La première revue qui prétendit se consacrer à la science-fiction fut la revue américaine Amazing Stories, fondée en 1926 par le Luxembourgeois Hugo Gernsback. Il n’y a jamais vraiment eu de revues françaises de science-fiction, mais seulement des éditions de revues étrangères. Des ouvrages de science-fiction considérés comme appartenant à la littérature générale ont paru en assez grande abondance dans le monde entier jusqu’en 1945. Dès la fin de la Seconde Guerre mondiale, les collections spécialisées ont inondé le marché. Il faut appliquer à cette production la remarque de l’écrivain américain Theodore Sturgeon : « 90 p. 100 de n’importe quoi ne vaut rien. » Mais le déchet en science-fiction est supérieur à celui du roman policier. On ne trouve pas en science-fiction l’équivalent de Crime et Châtiment de Dostoïevski. On n’y trouve pas, dans son expression filmique, l’équivalent des quelques grands westerns. Aussi dit-on souvent que la science-fiction n’est pas de la littérature. Certes, mais l’on peut ajouter : « La musique non plus. » La science-fiction est une forme d’art tout à fait spéciale, qui se manifeste à travers la littérature, le cinéma et la télévision, et qui a son originalité propre. Cette originalité consiste à admettre que le monde peut changer : au lieu de rechercher les valeurs éternelles, de parler indéfiniment de l’amour et de la mort, la science-fiction décrit des changements. Et il n’y a guère de changements que la science-fiction n’aient envisagés. C’est ainsi que la contre-culture est décrite dans Breakdown (Jack Williamson, 1942) et dans The Cosmic Geoids (Eric Temple Bell, 1949) : aucun sociologue de l’époque ne prévoyait le retour à l’astrologie et la révolte générale contre la science. Prenons un autre exemple en astronomie : la collision de deux galaxies produisant une radiosource a été imaginée par Edward Elmer Smith dans Gray Lensman en 1940 ; l’effet lui-même ne fut scientifiquement découvert qu’une quinzaine d’années plus tard. Au moment où Gray Lensman fut écrit, la radioastronomie n’était pas encore inventée.

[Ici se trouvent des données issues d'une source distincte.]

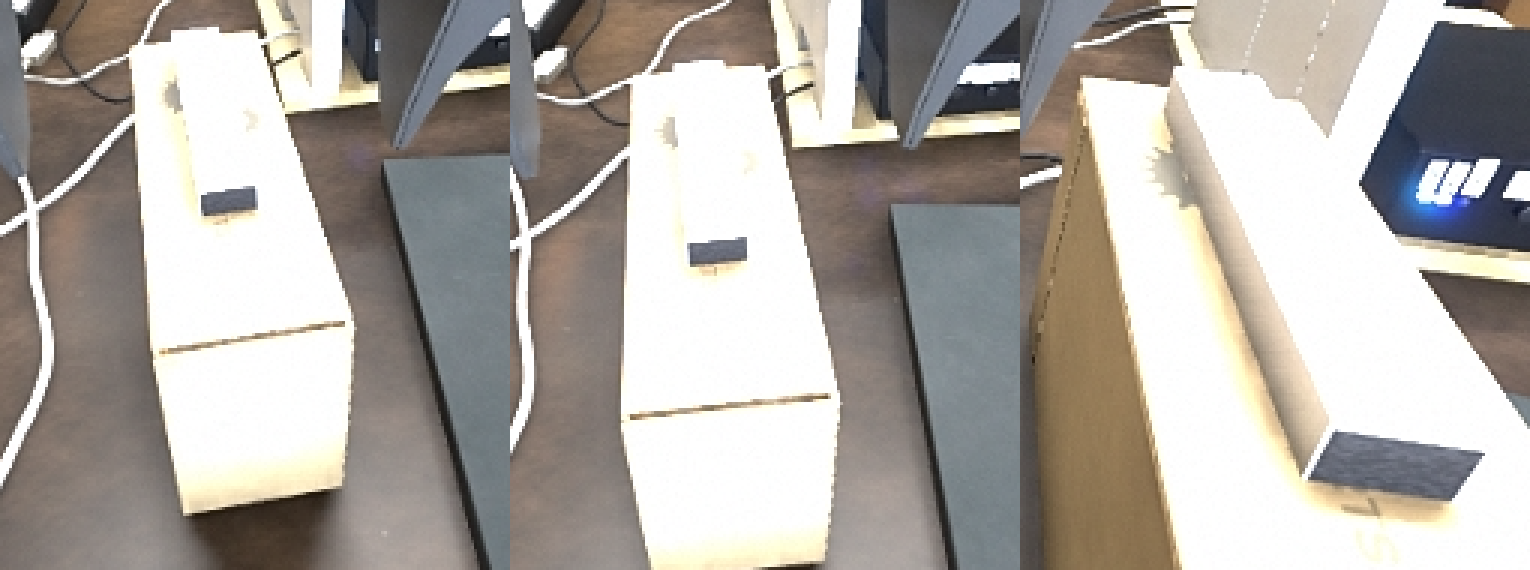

On a pu dire souvent, devant des coïncidences de ce genre, que la science-fiction est une manière de prédire l’avenir. Cela est faux dans la mesure où, pour une prédiction de la science-fiction qui se réalise, on peut en citer mille qui n’aboutissent pas. Mais la science-fiction décrit des mondes possibles, et elle en décrit une très grande quantité. Elle ne se borne pas actuellement aux gadgets ni même aux grandes techniques matérielles ou énergétiques. Elle décrit également des changements produits par des inventions psychologiques, politiques ou sociales.

Elle n’est ni optimiste ni pessimiste ; sa caractéristique n’est pas de construire des utopies ou des anti-utopies, mais de « distraire ». Aussi le sens de l’humour en est-il rarement absent, comme dans cet exemple significatif que donne la nouvelle de Robert Sheckley Un billet pour Tranaï (1956). Sur la planète Tranaï, le président a un pouvoir dictatorial absolu, mais il porte autour du cou un médaillon contenant de l’explosif et un récepteur de radio : quand un nombre suffisant de citoyens ont émis un signal de radio manifestant leur mécontentement, le président explose. Sur Tranaï, les percepteurs se promènent la nuit, portant un masque noir et armés d’un revolver : ils s’emparent, sous la menace de leurs armes, du portefeuille des promeneurs, qui ont ainsi deux portefeuilles, l’un pour leurs activités normales, l’autre pour le percepteur. Sur Tranaï, on conserve les femmes dans un champ de forces où le temps ne s’écoule pas : on les en retire quand on en a besoin, ce qui fait qu’elles sont toujours jeunes et de bonne humeur. Sur Tranaï, on peut gagner sa vie comme anti-inventeur ; ce métier consiste à détraquer au maximum les machines, et en particulier les robots à forme humaine pour que les humains n’aient pas de complexe d’infériorité : le robot qui sert à table se renverse de temps en temps la soupe sur le corps ; ainsi, les humains peuvent rire et se sentir supérieurs.